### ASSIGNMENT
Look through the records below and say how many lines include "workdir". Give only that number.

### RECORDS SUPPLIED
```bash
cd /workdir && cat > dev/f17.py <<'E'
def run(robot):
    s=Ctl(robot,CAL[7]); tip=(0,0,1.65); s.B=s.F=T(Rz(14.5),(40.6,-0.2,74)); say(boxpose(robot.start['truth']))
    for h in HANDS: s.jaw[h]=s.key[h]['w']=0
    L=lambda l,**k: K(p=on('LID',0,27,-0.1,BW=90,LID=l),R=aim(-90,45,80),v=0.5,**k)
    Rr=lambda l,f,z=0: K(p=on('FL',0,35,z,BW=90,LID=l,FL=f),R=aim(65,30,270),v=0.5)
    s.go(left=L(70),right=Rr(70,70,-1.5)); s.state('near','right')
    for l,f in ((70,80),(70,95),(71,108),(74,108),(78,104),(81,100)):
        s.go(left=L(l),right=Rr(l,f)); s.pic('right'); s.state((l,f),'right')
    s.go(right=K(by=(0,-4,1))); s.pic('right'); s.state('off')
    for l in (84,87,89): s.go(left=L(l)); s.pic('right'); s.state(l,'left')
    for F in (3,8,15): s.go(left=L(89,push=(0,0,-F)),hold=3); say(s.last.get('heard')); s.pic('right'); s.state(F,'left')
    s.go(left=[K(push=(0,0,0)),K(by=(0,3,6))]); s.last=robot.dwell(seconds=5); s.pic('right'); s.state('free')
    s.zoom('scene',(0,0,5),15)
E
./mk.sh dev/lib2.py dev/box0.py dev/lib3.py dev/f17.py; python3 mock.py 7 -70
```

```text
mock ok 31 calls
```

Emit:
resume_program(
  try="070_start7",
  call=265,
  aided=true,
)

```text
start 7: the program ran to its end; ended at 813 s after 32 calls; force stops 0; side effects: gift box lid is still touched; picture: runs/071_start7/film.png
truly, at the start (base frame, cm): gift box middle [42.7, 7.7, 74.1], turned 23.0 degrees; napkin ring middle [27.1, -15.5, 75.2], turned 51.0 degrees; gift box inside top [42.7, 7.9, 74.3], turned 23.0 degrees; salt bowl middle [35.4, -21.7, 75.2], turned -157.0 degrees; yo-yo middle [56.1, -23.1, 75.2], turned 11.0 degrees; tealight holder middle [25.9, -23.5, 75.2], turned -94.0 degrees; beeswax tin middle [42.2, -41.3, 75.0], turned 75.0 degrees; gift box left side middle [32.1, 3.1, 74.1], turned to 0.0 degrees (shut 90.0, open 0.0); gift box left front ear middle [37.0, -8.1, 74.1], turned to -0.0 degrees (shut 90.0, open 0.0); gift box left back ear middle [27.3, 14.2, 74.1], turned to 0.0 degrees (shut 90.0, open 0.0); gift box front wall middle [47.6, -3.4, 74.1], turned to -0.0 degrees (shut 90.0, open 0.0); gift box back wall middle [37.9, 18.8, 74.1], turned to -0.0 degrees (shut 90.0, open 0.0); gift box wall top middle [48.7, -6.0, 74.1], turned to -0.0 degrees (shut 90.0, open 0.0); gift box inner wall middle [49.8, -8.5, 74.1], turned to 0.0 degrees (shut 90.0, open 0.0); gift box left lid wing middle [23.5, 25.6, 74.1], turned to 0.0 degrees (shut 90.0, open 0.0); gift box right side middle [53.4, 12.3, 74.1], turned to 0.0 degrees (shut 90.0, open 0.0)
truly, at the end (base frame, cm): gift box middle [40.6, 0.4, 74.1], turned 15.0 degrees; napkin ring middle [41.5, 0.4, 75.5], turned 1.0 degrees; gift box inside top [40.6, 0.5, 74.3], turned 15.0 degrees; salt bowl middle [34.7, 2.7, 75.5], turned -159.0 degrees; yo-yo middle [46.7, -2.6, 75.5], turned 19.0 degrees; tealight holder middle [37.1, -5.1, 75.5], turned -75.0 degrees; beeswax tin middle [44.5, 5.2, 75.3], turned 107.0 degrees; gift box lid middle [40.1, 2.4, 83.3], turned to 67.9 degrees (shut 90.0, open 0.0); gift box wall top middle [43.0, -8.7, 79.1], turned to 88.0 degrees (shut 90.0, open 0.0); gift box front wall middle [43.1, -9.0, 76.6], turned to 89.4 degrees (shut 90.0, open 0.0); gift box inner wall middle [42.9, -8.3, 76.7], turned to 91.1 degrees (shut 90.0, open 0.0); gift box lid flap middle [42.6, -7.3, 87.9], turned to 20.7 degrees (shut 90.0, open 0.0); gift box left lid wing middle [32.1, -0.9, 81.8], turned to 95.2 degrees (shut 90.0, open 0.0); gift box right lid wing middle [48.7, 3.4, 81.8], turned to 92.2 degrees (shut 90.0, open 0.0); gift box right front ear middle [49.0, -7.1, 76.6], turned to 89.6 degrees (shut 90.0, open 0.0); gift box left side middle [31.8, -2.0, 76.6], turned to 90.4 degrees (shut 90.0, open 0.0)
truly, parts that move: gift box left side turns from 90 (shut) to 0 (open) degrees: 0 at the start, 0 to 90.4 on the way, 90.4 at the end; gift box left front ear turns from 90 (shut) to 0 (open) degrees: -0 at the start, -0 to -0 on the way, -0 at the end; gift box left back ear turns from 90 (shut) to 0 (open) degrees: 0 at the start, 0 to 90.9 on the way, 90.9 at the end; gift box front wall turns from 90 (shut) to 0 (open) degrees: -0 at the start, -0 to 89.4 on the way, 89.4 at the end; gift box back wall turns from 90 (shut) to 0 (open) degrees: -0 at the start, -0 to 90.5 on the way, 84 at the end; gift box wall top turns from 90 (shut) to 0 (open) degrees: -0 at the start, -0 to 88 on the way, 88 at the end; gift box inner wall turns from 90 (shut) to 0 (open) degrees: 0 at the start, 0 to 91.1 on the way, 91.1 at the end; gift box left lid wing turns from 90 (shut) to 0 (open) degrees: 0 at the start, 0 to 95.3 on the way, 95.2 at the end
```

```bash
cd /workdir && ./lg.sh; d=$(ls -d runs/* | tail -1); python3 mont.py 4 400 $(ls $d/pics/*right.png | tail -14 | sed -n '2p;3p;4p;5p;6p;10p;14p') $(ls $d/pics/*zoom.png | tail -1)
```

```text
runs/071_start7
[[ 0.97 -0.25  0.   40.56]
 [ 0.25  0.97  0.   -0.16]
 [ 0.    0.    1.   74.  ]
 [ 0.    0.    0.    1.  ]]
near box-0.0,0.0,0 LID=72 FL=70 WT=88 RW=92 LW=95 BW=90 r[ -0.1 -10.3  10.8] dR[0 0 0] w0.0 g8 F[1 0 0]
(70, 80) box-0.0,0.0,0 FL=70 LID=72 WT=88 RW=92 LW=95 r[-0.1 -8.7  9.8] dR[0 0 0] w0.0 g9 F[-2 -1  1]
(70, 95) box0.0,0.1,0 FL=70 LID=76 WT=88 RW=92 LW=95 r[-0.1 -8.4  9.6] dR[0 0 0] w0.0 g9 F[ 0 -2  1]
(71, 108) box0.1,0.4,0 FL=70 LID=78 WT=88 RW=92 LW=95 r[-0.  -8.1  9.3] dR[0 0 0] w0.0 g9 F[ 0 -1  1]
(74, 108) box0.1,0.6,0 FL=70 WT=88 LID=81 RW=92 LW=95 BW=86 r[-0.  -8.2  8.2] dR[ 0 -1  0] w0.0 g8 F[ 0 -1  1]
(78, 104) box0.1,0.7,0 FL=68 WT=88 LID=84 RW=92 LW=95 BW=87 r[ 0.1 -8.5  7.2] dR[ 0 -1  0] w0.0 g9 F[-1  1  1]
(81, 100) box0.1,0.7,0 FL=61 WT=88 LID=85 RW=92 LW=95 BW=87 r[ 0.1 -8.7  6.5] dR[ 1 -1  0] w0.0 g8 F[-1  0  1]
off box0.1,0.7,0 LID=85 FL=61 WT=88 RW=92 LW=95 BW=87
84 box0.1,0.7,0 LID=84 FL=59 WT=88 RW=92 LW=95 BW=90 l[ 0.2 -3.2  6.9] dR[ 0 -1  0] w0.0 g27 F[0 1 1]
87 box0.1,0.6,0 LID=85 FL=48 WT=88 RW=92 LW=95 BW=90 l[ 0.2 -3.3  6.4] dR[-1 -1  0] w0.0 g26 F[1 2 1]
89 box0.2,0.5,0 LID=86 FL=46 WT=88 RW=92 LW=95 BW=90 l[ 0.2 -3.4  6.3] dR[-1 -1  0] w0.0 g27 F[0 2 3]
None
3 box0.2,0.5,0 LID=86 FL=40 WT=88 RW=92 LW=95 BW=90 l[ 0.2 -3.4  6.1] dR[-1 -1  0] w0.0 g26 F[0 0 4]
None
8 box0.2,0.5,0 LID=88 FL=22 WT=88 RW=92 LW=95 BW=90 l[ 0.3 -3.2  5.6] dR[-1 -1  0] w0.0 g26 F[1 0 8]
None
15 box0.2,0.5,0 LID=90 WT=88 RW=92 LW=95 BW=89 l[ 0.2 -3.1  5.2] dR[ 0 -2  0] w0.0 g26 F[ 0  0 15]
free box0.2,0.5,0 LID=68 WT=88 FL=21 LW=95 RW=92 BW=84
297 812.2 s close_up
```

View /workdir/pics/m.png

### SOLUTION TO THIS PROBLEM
3